Ketogenic Diet Modulates NAD+-Dependent Enzymes and Reduces DNA Damage in Hippocampus

Abstract

The ketogenic diet's (KD) anti-seizure effects have long been documented. Recently, its therapeutic potential in multiple neurodegenerative and neurodevelopmental disorders has emerged. Yet experimental evidence for a fundamental mechanism underlying beneficial effects across numerous diseases remains lacking. We previously showed that feeding rats a KD produced an early (within 2 days) and persistent elevation of hippocampal nicotinamide adenine dinucleotide⁺ (NAD⁺), an essential metabolic coenzyme and signaling molecule. NAD⁺ is a marker of cellular health and a substrate for enzymes implicated in longevity and DNA damage repair such as sirtuins and poly-ADP ribose polymerase-1 (PARP-1). As a result, activation of NAD⁺-dependent enzymes' downstream pathways could be the origin of KD's broad beneficial effects. Here rats were fed ad libitum regular chow or KD for 2 days or 3 weeks and the levels of hippocampal sirtuins, PARP-1, and the oxidative DNA damage marker 8-hydroxy-2'-deoxyguanosine were quantified.
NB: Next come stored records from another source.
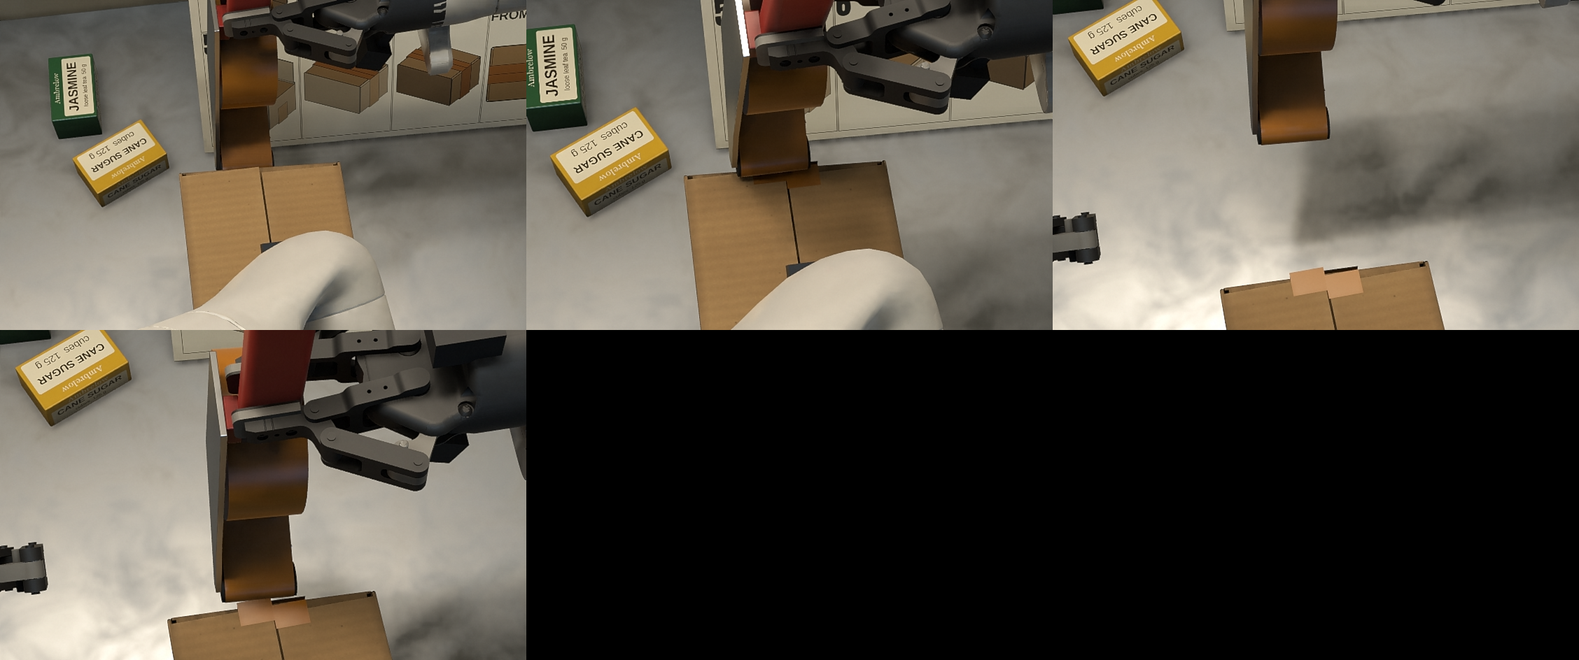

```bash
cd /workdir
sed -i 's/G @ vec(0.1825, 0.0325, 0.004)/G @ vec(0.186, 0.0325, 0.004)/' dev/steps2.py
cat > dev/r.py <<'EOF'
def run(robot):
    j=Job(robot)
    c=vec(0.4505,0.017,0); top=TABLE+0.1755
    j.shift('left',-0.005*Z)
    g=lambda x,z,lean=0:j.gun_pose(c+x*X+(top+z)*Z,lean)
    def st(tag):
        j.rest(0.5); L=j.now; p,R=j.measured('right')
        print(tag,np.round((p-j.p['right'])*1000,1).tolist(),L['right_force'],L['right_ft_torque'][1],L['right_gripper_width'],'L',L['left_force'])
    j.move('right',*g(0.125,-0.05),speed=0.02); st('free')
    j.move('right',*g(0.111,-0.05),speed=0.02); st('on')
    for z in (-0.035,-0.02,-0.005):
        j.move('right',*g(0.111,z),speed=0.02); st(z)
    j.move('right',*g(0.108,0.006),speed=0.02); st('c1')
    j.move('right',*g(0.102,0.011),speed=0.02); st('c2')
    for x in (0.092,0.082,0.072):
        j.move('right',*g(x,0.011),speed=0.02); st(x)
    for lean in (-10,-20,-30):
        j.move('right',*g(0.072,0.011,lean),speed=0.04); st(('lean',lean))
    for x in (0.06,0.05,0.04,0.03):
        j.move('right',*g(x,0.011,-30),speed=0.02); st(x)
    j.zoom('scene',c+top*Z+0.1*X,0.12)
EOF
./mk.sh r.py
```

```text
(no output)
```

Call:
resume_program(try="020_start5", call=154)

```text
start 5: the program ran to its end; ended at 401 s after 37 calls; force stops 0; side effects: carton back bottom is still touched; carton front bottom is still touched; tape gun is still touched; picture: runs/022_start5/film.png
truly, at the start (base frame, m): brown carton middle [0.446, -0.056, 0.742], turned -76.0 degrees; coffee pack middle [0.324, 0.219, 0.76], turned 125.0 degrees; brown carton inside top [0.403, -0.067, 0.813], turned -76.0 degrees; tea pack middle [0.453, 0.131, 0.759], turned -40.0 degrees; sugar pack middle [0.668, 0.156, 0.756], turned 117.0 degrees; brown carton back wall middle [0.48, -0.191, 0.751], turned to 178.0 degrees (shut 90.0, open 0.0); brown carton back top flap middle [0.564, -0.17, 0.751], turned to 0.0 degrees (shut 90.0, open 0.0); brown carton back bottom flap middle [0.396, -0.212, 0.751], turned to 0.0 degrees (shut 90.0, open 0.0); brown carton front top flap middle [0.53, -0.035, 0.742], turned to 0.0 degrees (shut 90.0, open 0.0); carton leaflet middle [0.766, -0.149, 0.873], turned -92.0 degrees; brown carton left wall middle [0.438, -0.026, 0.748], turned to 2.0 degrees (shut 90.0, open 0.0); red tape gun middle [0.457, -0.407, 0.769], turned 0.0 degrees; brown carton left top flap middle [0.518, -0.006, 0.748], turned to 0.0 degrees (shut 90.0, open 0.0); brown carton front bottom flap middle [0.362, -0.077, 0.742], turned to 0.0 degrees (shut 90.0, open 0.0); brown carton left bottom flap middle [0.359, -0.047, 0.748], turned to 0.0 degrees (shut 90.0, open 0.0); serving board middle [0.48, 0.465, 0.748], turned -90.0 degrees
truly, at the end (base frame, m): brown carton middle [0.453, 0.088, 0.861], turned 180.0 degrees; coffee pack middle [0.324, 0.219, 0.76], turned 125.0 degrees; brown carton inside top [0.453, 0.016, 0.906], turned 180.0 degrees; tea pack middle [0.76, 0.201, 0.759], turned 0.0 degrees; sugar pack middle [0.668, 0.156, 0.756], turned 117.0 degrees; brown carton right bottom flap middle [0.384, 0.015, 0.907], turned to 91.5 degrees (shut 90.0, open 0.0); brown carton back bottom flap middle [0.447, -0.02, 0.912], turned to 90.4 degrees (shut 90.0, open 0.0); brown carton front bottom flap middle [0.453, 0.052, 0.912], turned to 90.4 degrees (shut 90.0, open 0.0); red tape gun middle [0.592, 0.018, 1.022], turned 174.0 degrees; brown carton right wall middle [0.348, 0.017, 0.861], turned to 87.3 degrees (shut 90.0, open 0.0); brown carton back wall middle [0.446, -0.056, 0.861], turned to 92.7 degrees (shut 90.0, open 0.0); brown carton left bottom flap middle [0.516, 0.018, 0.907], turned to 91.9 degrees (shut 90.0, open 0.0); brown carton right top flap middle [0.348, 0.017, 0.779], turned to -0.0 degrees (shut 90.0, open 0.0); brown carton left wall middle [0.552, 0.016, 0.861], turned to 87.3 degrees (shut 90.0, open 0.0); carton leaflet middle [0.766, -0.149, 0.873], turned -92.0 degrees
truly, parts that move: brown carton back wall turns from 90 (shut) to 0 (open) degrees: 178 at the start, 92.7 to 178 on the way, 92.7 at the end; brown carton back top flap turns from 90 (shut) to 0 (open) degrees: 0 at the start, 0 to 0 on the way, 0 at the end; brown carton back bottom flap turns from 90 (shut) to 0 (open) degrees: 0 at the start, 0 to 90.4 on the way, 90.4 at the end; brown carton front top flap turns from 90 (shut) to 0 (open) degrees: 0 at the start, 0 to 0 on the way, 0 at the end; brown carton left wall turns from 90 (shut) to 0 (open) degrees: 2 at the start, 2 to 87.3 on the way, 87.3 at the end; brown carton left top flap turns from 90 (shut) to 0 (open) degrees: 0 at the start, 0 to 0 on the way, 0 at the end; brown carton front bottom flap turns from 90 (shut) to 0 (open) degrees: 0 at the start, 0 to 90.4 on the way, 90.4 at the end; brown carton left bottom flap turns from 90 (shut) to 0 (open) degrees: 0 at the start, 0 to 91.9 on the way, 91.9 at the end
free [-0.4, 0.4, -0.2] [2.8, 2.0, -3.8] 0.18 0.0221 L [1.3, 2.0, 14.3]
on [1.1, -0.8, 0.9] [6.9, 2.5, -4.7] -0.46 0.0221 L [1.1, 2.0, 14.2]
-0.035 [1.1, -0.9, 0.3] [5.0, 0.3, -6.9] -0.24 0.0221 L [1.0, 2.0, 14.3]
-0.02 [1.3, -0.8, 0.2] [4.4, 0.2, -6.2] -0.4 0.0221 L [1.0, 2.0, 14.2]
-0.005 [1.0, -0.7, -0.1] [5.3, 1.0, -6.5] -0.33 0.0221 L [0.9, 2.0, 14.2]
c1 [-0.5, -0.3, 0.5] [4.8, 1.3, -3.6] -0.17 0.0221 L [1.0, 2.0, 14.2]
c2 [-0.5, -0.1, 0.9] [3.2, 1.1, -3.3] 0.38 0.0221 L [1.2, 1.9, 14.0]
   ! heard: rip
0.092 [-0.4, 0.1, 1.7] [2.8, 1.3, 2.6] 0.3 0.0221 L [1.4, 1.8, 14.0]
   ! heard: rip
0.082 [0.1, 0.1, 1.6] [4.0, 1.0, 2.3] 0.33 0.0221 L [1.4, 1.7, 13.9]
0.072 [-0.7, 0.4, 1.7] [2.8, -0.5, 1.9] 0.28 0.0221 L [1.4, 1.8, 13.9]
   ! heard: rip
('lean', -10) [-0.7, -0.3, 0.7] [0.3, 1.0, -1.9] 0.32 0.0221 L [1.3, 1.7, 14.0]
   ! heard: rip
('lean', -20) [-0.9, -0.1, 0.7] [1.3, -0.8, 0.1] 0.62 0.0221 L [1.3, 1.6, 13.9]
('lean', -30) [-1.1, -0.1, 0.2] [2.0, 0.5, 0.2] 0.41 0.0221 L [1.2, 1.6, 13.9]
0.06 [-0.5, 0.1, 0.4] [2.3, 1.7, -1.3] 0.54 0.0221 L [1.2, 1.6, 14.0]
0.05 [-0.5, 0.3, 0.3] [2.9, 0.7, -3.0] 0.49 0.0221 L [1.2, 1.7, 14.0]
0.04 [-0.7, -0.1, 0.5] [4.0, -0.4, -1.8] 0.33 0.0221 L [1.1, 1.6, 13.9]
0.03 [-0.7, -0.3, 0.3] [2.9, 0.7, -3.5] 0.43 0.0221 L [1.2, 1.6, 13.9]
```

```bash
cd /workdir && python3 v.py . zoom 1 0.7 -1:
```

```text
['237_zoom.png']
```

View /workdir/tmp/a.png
We found a significant immediate and persistent increase in the collective activity of nuclear sirtuin enzymes, and a significant augmentation of Sirt1 mRNA at 2 days. Levels of PARP-1 and 8-hydroxy-2'-deoxyguanosine decreased after 2 days of treatment and further declined at 3 weeks. Our data show that a KD can rapidly modulate energy metabolism by acting on NAD⁺-dependent enzymes and their downstream pathways. Thus, therapy with a KD can potentially enhance brain health and increase overall healthspan via NAD⁺-related mechanisms that render cells more resilient against DNA damage and a host of metabolic, epileptic, neurodegenerative, or neurodevelopmental insults.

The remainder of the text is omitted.